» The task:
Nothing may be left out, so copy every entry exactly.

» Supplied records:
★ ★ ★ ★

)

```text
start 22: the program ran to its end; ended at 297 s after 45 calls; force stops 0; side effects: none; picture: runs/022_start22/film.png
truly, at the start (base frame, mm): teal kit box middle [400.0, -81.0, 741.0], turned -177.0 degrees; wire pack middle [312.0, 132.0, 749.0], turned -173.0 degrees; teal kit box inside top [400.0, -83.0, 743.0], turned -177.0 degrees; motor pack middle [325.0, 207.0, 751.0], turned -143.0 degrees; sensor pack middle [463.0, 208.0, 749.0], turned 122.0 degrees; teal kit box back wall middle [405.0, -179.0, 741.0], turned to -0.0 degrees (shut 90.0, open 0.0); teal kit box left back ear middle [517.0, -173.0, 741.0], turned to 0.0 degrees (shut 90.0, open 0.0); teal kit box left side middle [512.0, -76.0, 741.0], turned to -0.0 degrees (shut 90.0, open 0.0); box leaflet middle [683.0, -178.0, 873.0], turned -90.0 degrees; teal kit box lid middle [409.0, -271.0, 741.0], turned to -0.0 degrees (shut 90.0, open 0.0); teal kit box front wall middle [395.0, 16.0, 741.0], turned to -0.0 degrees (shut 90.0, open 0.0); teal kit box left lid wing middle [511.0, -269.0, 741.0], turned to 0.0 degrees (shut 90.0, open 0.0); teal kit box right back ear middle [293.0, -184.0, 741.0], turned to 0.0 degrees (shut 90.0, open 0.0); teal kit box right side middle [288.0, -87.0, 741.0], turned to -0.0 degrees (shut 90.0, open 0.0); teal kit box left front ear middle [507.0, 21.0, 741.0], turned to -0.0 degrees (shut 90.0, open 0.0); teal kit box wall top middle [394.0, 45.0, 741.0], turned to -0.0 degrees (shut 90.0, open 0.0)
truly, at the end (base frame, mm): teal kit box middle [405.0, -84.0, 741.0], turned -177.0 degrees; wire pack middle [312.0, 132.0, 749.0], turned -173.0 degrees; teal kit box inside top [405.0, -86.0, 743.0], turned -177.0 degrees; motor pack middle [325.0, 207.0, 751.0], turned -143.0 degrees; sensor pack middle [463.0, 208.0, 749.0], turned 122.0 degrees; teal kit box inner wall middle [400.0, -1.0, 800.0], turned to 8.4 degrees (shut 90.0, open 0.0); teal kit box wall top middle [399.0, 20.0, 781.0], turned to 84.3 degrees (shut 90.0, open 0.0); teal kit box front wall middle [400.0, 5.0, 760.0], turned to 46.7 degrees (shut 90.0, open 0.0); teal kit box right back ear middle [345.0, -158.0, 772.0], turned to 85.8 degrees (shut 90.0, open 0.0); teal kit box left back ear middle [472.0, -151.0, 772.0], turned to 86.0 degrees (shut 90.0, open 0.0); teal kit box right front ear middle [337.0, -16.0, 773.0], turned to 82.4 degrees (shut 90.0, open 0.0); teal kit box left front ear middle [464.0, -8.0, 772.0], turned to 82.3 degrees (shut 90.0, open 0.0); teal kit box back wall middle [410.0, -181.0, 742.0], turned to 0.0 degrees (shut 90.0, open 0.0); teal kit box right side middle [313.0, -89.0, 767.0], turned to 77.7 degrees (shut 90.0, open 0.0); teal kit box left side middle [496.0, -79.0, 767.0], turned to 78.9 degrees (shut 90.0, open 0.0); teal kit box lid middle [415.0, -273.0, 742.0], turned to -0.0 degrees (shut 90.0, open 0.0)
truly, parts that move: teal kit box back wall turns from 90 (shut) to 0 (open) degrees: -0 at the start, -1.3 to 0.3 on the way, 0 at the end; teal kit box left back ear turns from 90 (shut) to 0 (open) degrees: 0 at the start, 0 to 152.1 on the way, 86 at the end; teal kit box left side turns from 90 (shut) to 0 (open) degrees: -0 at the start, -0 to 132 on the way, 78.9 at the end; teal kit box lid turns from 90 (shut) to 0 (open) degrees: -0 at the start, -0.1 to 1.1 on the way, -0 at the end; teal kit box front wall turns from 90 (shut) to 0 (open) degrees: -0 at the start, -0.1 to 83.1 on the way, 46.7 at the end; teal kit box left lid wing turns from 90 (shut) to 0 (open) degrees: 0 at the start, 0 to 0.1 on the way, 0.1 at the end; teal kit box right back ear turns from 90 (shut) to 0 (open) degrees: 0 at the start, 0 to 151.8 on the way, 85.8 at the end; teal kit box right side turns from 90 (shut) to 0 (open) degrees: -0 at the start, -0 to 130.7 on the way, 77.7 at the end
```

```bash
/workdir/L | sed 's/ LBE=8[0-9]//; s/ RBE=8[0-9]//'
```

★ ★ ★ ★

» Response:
)

```text
start 22: the program ran to its end; ended at 297 s after 45 calls; force stops 0; side effects: none; picture: runs/022_start22/film.png
truly, at the start (base frame, mm): teal kit box middle [400.0, -81.0, 741.0], turned -177.0 degrees; wire pack middle [312.0, 132.0, 749.0], turned -173.0 degrees; teal kit box inside top [400.0, -83.0, 743.0], turned -177.0 degrees; motor pack middle [325.0, 207.0, 751.0], turned -143.0 degrees; sensor pack middle [463.0, 208.0, 749.0], turned 122.0 degrees; teal kit box back wall middle [405.0, -179.0, 741.0], turned to -0.0 degrees (shut 90.0, open 0.0); teal kit box left back ear middle [517.0, -173.0, 741.0], turned to 0.0 degrees (shut 90.0, open 0.0); teal kit box left side middle [512.0, -76.0, 741.0], turned to -0.0 degrees (shut 90.0, open 0.0); box leaflet middle [683.0, -178.0, 873.0], turned -90.0 degrees; teal kit box lid middle [409.0, -271.0, 741.0], turned to -0.0 degrees (shut 90.0, open 0.0); teal kit box front wall middle [395.0, 16.0, 741.0], turned to -0.0 degrees (shut 90.0, open 0.0); teal kit box left lid wing middle [511.0, -269.0, 741.0], turned to 0.0 degrees (shut 90.0, open 0.0); teal kit box right back ear middle [293.0, -184.0, 741.0], turned to 0.0 degrees (shut 90.0, open 0.0); teal kit box right side middle [288.0, -87.0, 741.0], turned to -0.0 degrees (shut 90.0, open 0.0); teal kit box left front ear middle [507.0, 21.0, 741.0], turned to -0.0 degrees (shut 90.0, open 0.0); teal kit box wall top middle [394.0, 45.0, 741.0], turned to -0.0 degrees (shut 90.0, open 0.0)
truly, at the end (base frame, mm): teal kit box middle [405.0, -84.0, 741.0], turned -177.0 degrees; wire pack middle [312.0, 132.0, 749.0], turned -173.0 degrees; teal kit box inside top [405.0, -86.0, 743.0], turned -177.0 degrees; motor pack middle [325.0, 207.0, 751.0], turned -143.0 degrees; sensor pack middle [463.0, 208.0, 749.0], turned 122.0 degrees; teal kit box inner wall middle [400.0, -1.0, 800.0], turned to 8.4 degrees (shut 90.0, open 0.0); teal kit box wall top middle [399.0, 20.0, 781.0], turned to 84.3 degrees (shut 90.0, open 0.0); teal kit box front wall middle [400.0, 5.0, 760.0], turned to 46.7 degrees (shut 90.0, open 0.0); teal kit box right back ear middle [345.0, -158.0, 772.0], turned to 85.8 degrees (shut 90.0, open 0.0); teal kit box left back ear middle [472.0, -151.0, 772.0], turned to 86.0 degrees (shut 90.0, open 0.0); teal kit box right front ear middle [337.0, -16.0, 773.0], turned to 82.4 degrees (shut 90.0, open 0.0); teal kit box left front ear middle [464.0, -8.0, 772.0], turned to 82.3 degrees (shut 90.0, open 0.0); teal kit box back wall middle [410.0, -181.0, 742.0], turned to 0.0 degrees (shut 90.0, open 0.0); teal kit box right side middle [313.0, -89.0, 767.0], turned to 77.7 degrees (shut 90.0, open 0.0); teal kit box left side middle [496.0, -79.0, 767.0], turned to 78.9 degrees (shut 90.0, open 0.0); teal kit box lid middle [415.0, -273.0, 742.0], turned to -0.0 degrees (shut 90.0, open 0.0)
truly, parts that move: teal kit box back wall turns from 90 (shut) to 0 (open) degrees: -0 at the start, -1.3 to 0.3 on the way, 0 at the end; teal kit box left back ear turns from 90 (shut) to 0 (open) degrees: 0 at the start, 0 to 152.1 on the way, 86 at the end; teal kit box left side turns from 90 (shut) to 0 (open) degrees: -0 at the start, -0 to 132 on the way, 78.9 at the end; teal kit box lid turns from 90 (shut) to 0 (open) degrees: -0 at the start, -0.1 to 1.1 on the way, -0 at the end; teal kit box front wall turns from 90 (shut) to 0 (open) degrees: -0 at the start, -0.1 to 83.1 on the way, 46.7 at the end; teal kit box left lid wing turns from 90 (shut) to 0 (open) degrees: 0 at the start, 0 to 0.1 on the way, 0.1 at the end; teal kit box right back ear turns from 90 (shut) to 0 (open) degrees: 0 at the start, 0 to 151.8 on the way, 85.8 at the end; teal kit box right side turns from 90 (shut) to 0 (open) degrees: -0 at the start, -0 to 130.7 on the way, 77.7 at the end
```

```bash
/workdir/L | sed 's/ LBE=8[0-9]//; s/ RBE=8[0-9]//'
```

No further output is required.